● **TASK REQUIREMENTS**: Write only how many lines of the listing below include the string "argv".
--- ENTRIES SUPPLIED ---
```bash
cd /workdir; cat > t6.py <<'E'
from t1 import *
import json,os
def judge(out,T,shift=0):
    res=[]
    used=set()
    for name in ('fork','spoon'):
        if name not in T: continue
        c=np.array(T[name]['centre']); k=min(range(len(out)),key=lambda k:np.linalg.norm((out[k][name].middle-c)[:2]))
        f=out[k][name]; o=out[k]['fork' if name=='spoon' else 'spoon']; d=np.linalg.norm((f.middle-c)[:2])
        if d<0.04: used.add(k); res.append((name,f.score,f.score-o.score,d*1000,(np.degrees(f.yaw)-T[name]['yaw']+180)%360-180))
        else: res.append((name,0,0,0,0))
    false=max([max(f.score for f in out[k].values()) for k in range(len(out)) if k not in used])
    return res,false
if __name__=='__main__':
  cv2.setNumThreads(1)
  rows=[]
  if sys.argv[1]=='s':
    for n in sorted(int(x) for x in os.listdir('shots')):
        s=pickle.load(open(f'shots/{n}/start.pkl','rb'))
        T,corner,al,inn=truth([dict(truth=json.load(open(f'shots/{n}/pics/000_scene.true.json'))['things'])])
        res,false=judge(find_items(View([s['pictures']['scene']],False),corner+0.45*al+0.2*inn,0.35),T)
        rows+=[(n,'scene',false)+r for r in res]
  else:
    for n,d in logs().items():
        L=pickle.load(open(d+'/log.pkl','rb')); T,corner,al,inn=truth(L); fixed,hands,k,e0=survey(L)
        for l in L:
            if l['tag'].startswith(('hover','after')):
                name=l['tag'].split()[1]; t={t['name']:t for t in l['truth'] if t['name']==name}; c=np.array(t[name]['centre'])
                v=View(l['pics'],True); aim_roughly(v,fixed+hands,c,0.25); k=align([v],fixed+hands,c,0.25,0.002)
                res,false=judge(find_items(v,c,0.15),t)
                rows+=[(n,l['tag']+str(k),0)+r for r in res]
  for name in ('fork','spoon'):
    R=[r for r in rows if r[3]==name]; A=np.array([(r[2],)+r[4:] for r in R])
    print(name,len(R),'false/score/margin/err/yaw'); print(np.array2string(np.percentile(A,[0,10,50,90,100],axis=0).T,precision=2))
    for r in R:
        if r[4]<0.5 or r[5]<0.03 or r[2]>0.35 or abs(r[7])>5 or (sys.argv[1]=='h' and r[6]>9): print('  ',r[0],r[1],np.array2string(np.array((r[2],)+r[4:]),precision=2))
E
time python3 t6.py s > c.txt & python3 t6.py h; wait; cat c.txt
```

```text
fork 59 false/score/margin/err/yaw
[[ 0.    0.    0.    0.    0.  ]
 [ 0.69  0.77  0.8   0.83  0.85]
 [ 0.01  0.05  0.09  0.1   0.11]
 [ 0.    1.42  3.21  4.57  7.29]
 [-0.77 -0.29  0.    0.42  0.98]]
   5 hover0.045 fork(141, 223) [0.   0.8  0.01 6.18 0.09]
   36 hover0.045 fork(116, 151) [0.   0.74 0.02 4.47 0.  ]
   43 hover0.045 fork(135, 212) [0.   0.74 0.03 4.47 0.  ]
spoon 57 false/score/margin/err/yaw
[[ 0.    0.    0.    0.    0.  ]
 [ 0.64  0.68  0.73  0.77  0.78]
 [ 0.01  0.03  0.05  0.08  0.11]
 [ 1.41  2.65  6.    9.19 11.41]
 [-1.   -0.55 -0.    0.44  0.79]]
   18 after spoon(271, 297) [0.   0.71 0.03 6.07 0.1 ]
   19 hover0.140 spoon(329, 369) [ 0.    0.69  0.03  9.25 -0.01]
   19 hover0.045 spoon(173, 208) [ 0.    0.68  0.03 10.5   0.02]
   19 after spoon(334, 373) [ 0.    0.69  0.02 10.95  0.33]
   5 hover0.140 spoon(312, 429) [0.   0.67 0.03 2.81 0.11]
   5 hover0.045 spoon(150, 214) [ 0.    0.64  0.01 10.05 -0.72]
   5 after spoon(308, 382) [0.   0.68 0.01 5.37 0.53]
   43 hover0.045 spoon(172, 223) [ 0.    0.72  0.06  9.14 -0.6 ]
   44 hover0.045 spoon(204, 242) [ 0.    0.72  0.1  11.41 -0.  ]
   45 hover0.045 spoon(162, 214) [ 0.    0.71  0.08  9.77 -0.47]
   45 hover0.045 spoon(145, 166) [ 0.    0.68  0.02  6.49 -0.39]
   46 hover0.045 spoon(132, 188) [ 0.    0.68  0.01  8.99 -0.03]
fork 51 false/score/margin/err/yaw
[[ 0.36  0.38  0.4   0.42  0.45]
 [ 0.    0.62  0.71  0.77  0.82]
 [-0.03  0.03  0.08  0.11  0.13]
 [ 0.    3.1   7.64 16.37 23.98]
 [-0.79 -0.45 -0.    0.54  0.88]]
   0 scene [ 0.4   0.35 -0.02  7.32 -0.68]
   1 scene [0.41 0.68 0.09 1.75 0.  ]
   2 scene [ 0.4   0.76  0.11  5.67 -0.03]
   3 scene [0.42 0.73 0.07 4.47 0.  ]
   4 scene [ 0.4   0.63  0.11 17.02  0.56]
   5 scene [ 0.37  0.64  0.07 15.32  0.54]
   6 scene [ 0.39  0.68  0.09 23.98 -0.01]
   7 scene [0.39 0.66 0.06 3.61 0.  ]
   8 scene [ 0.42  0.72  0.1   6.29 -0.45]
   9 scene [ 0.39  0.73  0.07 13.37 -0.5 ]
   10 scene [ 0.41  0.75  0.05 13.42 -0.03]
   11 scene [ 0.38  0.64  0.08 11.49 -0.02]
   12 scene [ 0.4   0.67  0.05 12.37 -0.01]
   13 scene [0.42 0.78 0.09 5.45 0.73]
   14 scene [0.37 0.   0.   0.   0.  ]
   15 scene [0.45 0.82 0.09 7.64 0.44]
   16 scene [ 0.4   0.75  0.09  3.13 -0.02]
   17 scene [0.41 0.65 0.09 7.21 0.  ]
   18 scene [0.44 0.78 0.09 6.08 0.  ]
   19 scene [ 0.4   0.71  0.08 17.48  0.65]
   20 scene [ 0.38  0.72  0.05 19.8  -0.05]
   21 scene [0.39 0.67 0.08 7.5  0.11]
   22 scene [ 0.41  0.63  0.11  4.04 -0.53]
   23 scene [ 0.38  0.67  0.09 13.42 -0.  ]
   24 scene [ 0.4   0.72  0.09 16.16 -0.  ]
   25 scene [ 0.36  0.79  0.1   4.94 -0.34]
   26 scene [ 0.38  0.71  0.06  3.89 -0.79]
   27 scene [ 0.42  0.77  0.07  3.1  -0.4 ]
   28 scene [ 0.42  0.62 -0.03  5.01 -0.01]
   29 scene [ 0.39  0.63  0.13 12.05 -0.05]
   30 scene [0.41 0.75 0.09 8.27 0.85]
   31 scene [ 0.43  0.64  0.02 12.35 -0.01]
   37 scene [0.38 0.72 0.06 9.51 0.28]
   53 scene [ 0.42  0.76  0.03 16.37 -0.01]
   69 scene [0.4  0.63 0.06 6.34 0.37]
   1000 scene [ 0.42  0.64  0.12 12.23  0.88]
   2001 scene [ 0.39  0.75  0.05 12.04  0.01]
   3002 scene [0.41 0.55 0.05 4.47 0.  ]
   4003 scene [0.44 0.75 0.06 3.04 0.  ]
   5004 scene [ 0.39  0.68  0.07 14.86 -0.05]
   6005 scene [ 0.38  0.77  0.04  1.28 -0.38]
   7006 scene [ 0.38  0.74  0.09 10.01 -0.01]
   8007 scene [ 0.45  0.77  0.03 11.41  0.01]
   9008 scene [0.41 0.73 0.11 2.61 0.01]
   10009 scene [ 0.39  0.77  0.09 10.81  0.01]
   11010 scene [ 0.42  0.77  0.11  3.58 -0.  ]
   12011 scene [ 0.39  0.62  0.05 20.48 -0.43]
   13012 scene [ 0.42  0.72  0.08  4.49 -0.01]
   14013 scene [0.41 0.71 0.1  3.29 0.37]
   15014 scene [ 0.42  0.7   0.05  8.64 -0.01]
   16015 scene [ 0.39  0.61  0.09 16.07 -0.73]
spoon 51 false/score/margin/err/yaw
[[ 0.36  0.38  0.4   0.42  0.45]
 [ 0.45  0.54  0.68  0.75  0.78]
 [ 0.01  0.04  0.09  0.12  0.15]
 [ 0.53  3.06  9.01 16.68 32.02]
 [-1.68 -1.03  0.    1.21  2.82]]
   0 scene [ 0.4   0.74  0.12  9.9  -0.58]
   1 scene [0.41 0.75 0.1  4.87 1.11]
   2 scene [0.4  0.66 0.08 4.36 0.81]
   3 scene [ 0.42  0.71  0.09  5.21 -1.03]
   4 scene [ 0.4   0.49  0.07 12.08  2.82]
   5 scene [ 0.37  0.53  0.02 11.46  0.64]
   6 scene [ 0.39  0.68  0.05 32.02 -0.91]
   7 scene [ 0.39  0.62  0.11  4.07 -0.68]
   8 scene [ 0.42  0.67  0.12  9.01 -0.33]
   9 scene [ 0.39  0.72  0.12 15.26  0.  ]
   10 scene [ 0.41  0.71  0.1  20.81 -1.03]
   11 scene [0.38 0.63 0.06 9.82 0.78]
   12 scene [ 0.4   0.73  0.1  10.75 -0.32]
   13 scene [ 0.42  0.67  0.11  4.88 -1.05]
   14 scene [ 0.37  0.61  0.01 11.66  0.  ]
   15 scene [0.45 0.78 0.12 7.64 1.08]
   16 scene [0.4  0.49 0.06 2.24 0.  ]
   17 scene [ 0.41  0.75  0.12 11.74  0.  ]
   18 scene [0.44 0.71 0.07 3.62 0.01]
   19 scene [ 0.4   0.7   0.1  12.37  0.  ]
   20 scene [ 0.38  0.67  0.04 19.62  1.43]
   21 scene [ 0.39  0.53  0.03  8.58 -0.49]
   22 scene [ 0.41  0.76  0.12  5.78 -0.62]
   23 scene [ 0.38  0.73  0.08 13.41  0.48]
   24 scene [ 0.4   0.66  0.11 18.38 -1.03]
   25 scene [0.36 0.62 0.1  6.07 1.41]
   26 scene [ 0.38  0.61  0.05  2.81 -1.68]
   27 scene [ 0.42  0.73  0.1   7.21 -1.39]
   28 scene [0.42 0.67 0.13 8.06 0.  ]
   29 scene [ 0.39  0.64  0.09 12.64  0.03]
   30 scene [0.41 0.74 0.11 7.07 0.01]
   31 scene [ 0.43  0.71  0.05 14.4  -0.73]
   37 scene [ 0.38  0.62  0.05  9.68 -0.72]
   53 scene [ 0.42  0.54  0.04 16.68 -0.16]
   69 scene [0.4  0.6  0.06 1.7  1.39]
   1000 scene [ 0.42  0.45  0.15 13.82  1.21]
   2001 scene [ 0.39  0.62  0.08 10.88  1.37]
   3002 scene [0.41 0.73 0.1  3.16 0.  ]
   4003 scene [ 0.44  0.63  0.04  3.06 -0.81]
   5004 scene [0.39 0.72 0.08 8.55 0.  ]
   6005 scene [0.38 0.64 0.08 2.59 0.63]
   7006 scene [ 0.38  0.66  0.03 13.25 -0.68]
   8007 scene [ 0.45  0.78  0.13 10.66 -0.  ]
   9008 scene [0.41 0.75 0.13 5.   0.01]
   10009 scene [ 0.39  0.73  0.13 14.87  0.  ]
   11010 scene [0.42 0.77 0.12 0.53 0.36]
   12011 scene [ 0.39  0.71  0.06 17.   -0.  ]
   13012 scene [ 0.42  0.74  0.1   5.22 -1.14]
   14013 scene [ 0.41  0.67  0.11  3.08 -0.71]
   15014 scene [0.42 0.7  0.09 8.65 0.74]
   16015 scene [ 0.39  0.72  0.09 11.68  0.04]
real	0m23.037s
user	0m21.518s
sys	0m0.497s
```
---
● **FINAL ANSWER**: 2